Lost in her thoughts and the steady rhythm of the dogs’ toes clicking on the pavement, she was startled when Hildie shot after a trio of sparrows.
“Whoa!” Rachel gripped the leash tightly. “Sit. Sit.”
No one listened. Instead, Hildie’s sudden dash whipped the other two dogs into a fervor. They quickly tangled their lines, threatening to ensnare Rachel. She managed to sidestep Bristol, but tripped over Rembrandt. Falling toward the sidewalk, Rachel reflexively braced herself with one hand. Which was, she acknowledged as pain radiated up her arm, stupid. She was lucky she hadn’t broken her wrist. Of more immediate concern, however, was that, in thrusting her hand out, she’d let go of Hildie’s leash. The little terror went flopping toward the spot where the birds had been.

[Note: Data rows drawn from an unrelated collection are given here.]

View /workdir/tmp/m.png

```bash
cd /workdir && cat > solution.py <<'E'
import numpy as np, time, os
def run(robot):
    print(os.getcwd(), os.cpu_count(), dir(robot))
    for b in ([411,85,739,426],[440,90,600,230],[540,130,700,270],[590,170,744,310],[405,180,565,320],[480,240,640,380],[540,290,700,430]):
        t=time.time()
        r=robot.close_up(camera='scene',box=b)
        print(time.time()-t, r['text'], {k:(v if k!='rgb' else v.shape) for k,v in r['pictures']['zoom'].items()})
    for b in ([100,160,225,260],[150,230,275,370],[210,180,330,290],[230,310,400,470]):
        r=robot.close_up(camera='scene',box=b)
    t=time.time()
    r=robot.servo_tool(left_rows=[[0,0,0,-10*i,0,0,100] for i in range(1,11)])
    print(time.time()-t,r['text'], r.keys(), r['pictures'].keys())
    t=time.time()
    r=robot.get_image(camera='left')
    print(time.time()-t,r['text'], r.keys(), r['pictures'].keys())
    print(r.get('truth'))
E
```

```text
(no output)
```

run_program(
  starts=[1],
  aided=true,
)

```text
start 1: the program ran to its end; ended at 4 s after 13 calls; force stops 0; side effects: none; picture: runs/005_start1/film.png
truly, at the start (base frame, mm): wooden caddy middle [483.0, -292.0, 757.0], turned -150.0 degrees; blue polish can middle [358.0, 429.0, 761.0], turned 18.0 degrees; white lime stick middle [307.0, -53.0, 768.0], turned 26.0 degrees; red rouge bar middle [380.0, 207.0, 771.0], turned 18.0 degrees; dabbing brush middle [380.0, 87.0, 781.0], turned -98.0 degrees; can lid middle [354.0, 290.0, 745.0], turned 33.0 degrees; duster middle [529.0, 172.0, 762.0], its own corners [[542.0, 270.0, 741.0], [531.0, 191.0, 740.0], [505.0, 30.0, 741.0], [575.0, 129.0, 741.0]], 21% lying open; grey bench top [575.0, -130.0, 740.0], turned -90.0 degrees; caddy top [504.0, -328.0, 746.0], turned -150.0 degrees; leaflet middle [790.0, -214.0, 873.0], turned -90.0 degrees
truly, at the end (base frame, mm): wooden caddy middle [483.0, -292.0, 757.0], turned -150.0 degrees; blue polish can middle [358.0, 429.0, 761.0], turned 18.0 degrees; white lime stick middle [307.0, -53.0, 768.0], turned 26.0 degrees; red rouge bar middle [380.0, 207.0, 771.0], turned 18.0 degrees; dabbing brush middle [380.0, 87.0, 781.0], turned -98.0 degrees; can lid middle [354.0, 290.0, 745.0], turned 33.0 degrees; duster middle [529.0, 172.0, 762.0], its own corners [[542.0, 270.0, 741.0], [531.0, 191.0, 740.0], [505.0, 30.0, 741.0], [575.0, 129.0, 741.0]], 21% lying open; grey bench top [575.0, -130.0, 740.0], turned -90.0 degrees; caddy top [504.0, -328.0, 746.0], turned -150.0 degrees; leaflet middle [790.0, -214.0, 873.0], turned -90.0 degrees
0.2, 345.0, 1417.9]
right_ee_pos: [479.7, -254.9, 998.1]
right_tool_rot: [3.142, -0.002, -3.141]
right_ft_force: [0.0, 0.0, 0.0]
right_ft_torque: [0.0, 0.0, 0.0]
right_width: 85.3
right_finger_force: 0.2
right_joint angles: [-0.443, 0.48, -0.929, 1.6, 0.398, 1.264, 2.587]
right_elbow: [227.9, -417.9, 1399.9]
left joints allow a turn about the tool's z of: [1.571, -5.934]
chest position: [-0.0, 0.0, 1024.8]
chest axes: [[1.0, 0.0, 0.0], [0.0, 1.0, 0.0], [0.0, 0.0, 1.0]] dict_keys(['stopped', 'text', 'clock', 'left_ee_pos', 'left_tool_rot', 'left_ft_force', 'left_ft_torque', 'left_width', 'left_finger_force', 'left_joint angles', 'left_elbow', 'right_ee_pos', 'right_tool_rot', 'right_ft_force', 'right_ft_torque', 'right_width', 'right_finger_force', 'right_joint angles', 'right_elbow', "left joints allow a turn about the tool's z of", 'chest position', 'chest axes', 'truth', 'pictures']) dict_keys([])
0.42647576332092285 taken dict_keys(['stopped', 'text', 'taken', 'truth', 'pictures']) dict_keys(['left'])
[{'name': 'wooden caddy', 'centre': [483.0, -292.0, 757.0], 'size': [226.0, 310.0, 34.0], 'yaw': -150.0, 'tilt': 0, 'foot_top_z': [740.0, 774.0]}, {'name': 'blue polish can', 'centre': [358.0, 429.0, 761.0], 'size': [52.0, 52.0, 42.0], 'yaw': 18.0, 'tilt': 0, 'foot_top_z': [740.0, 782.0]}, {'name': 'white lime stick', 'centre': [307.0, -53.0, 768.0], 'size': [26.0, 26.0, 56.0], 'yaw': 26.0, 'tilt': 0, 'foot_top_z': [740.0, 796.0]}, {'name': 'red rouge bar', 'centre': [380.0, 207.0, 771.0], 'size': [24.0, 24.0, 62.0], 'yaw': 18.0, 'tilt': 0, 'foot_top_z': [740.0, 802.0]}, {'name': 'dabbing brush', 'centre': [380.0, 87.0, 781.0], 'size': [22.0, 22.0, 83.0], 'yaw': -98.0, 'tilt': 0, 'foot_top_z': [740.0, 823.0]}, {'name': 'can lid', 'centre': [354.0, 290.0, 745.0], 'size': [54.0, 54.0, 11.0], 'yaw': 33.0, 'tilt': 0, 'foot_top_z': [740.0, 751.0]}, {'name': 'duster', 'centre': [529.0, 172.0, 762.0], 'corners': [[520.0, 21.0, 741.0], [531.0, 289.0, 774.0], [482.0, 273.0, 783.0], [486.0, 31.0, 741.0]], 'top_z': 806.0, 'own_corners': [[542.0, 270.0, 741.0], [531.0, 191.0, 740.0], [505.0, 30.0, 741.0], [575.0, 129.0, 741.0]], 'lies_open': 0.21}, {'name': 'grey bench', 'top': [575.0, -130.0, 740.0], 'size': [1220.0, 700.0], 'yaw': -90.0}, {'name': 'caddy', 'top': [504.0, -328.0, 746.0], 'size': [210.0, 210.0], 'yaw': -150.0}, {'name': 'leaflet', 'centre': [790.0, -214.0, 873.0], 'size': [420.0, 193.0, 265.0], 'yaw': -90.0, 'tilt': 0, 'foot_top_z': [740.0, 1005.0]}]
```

Dammit. Cold seeped through the layers of cotton covering her butt.
Rachel got to her feet and approached the puppy slowly, not wanting to chase her into the intersection. Though it was still early, some people would be leaving for work soon and the dog wouldn’t be easily visible in the early-morning light. Scanning the area for any threats or surprises, Rachel sidled toward the mutt. When movement caught her eye, she turned and saw someone cresting the hill on the parallel sidewalk. A jogger, whose gait and clothes she recognized even at a distance.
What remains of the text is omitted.